Fascination announced that had signed the fictional band Dirty Diegos, who feature in Channel 4 soap Hollyoaks. Their official MySpace was launched on 23 October 2008 and has a 60-second preview of their debut single, "Play", which was released digitally on 23 November 2008 in the UK.

==Soundtracks and compilations==
- Mamma Mia! The Movie Soundtrack
The soundtrack to the film version of the ABBA musical was released through Fascination in July 2008. The cast's cover of "Gimme! Gimme! Gimme! (A Man After Midnight)" was released digitally as a single in July 2008.

- Britannia High
Fascination in collaboration with Globe (the TV production arm of Universal Music Group) and ITV1 released the soundtrack to this new Fame-style TV series, that went to air in the UK on 26 October 2008. The first single and theme tune to the series, "Start of Something", which has been written by Take That star Gary Barlow is available to download for free from the official programme website.

- Skins
The soundtrack to the Channel 4 drama series was released on this label in September 2007.

- St. Trinians
The soundtrack to this film (which featured the label's own Girls Aloud singing the theme from the film) was released through Fascination in December 2007. Fascination also released the soundtrack for its 2009 sequel, St.
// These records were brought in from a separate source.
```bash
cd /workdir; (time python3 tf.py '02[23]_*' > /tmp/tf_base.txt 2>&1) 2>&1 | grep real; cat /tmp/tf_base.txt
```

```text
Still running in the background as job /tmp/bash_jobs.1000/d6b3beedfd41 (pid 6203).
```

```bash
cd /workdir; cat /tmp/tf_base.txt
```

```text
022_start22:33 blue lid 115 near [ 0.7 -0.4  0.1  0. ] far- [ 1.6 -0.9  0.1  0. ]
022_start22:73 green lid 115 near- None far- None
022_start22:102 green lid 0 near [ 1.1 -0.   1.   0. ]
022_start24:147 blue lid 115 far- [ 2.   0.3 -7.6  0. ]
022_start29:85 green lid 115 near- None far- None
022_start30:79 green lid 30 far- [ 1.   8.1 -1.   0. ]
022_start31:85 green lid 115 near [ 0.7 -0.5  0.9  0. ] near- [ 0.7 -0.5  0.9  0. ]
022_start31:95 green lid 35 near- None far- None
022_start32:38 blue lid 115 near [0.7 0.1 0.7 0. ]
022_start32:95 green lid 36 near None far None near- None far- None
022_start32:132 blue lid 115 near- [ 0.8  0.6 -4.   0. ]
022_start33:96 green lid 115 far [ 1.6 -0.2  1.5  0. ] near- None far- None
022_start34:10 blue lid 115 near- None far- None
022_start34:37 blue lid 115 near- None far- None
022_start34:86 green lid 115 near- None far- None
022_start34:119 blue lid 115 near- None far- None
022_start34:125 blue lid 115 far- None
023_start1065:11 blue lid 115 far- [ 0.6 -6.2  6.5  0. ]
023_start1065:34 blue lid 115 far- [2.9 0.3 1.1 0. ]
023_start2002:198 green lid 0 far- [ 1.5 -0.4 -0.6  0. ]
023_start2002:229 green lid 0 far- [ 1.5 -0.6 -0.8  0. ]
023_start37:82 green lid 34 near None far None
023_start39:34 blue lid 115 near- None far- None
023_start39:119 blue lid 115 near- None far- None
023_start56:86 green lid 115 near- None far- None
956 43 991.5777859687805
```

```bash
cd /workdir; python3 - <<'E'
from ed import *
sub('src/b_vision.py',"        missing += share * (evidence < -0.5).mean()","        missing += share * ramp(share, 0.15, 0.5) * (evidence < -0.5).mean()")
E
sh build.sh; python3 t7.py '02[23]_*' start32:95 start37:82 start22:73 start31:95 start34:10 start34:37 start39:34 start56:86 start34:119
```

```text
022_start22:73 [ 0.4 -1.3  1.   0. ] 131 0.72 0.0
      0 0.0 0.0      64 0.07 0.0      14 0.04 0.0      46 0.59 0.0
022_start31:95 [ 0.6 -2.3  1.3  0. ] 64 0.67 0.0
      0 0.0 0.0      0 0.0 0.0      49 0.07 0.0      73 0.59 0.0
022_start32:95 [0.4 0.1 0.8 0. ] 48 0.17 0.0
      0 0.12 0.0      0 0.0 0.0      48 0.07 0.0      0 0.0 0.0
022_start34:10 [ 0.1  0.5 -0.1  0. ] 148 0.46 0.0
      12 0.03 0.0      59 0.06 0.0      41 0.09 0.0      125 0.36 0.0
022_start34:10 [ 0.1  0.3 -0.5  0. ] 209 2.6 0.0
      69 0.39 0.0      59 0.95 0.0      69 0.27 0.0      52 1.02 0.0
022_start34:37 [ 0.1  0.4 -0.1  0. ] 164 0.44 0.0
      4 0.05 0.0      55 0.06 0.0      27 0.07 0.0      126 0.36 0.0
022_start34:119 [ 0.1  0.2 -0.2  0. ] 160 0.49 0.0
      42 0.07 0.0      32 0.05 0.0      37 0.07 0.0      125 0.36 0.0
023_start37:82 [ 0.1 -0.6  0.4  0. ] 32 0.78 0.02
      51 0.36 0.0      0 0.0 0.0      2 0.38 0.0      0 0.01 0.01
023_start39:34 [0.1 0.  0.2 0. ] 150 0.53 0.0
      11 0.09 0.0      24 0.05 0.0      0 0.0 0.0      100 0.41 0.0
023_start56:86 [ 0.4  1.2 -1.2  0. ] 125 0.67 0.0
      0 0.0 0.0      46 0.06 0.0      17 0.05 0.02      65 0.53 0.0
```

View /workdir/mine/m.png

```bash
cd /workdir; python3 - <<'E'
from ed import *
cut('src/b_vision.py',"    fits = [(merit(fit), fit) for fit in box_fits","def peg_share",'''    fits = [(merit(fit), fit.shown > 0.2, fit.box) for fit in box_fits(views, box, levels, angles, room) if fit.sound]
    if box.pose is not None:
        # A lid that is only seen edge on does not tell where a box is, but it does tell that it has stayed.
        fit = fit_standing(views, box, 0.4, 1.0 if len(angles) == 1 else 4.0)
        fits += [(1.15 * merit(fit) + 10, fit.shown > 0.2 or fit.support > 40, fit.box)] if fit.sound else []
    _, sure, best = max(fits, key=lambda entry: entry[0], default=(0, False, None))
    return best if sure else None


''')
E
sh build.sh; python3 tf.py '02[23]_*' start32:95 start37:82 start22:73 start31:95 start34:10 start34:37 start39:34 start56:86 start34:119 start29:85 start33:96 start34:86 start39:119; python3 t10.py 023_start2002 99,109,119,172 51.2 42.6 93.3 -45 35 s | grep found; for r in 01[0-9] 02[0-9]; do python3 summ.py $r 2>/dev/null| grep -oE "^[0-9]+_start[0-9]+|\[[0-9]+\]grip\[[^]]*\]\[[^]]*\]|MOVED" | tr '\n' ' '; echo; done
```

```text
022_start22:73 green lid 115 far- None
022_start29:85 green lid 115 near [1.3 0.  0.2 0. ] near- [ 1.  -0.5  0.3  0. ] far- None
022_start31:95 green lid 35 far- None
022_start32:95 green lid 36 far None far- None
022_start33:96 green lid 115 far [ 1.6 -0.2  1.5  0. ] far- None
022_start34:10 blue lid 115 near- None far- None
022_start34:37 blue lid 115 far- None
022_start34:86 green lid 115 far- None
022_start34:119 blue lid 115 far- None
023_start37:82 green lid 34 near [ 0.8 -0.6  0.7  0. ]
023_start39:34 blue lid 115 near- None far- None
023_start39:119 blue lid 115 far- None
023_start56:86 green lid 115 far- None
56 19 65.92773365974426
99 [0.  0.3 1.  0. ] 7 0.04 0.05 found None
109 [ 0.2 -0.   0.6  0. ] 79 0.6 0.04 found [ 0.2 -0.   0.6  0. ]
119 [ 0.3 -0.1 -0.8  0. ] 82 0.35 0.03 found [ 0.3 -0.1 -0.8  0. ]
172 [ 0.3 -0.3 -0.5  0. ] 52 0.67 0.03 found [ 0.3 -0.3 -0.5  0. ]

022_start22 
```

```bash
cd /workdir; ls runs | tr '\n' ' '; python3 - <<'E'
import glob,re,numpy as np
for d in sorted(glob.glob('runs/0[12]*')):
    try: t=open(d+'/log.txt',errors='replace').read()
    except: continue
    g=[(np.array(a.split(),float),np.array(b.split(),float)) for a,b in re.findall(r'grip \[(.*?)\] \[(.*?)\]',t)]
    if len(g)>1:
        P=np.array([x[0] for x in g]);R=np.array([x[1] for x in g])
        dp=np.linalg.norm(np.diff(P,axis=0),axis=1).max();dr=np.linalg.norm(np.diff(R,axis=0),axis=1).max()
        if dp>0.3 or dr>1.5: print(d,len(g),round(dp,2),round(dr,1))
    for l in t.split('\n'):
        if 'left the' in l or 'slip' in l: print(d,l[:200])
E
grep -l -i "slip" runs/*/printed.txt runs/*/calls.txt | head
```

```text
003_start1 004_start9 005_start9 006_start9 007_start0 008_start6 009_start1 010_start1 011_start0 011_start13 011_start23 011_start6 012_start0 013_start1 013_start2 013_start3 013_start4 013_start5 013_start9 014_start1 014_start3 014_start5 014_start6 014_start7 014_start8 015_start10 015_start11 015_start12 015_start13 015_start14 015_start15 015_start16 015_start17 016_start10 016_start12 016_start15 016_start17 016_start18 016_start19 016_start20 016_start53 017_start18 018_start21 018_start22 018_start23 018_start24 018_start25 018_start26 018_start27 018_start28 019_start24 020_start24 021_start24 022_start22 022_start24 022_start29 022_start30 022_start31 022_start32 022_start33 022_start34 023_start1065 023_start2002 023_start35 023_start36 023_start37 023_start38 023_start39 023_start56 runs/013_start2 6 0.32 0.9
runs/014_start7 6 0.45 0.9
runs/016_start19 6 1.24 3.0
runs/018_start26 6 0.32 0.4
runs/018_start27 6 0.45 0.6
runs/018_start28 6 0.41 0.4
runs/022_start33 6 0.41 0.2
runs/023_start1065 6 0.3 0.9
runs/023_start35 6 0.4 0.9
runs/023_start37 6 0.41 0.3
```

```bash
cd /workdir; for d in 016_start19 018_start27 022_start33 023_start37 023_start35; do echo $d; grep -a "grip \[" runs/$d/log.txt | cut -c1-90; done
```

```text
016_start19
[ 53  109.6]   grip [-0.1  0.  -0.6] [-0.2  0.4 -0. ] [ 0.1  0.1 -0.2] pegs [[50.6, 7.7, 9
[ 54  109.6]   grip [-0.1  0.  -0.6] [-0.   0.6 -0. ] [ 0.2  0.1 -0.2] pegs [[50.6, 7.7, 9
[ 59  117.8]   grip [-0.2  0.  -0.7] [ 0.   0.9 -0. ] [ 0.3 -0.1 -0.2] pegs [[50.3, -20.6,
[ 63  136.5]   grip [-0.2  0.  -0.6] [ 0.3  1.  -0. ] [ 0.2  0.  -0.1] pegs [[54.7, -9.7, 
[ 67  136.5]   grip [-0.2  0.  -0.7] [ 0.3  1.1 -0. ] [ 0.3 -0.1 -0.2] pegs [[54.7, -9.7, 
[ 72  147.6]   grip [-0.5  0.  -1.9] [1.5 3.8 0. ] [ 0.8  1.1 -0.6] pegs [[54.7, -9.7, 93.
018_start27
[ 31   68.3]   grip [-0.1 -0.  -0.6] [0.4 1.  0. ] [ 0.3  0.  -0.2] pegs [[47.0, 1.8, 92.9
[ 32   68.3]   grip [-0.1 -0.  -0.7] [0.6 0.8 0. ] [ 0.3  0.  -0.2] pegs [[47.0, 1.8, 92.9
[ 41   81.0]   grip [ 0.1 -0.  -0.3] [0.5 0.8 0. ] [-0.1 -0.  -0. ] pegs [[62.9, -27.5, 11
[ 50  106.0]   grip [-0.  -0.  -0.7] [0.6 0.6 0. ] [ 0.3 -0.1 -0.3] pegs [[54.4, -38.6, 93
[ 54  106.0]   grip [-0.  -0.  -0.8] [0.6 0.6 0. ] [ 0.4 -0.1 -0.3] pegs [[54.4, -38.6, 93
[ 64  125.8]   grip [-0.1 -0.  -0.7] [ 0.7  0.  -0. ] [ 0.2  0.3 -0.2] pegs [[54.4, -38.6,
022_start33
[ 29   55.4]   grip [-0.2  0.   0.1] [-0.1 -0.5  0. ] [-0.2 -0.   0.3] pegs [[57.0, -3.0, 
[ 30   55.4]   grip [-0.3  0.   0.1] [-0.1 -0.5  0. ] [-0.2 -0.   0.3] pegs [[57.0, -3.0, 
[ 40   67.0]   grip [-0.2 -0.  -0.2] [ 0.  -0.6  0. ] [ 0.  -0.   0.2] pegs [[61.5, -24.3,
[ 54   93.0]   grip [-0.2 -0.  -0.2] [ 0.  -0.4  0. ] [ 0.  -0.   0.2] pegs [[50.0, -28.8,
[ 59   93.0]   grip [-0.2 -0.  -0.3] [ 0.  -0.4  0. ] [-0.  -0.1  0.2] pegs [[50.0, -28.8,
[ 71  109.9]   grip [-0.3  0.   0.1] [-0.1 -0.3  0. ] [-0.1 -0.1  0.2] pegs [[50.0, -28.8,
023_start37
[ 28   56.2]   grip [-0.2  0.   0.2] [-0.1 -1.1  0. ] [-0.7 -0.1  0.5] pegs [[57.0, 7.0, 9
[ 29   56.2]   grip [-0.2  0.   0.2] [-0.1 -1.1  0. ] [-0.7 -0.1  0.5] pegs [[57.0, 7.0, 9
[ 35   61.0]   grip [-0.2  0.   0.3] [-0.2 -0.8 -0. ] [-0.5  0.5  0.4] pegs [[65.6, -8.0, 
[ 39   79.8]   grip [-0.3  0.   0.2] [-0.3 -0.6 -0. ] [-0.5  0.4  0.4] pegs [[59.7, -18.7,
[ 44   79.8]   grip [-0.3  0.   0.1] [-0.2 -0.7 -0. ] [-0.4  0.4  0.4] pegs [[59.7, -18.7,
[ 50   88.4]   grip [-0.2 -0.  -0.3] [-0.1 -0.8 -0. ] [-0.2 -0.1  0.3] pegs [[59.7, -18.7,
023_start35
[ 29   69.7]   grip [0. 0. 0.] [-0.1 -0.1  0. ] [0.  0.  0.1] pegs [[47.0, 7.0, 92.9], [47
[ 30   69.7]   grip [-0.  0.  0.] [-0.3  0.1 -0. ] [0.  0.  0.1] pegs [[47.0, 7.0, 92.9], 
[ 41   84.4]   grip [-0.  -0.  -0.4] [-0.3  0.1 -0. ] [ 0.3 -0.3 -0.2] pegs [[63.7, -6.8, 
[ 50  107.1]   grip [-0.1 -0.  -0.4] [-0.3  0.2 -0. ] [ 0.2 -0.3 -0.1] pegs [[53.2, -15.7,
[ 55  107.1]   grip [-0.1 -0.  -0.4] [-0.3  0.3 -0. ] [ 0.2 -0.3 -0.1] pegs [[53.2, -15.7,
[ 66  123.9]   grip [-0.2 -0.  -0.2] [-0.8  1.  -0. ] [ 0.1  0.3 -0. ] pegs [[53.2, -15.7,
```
Trinian's 2: The Legend of Fritton's Gold, which featured contributions from Fascination artists such as The Saturdays and Girls Aloud's Sarah Harding and five new songs produced by Xenomania from The "Banned" of St. Trinian's – who released their debut and only single, Up & Away for digital download on 30 November 2009.

- Popjustice
The Popjustice compilation album, Popjustice: 100% Solid Pop Music, has also been released on this label.

==Former artists==
- Tokio Hotel
The German punk pop band released their debut UK single "Ready, Set, Go!" under the label on 27 August 2007 but could only reach no. 77, and were dropped from their label in April 2008.

- Paul Steel
Singer songwriter Paul Steel was touted by the Sunday Times as one to watch. He released a debut, 10 track EP entitled April And I in March 2007 and released debut single "Your Loss" on 3 September, which failed to chart. Debut album 'Moon Rock' and the follow-up single 'I Will Make You Disappear' were cancelled for release and he was dropped in April 2008.

- Girls Can't Catch
Girls Can't Catch are the newest artists to join Fascination Records. They have released a song, "Keep Your Head Up", on 3 August 2009, and peaked at no. 26 on the UK Singles Chart, their second single "Echo" peaked in the top 20. It was reported on 12 July 2010 that the band had been dropped by their record label.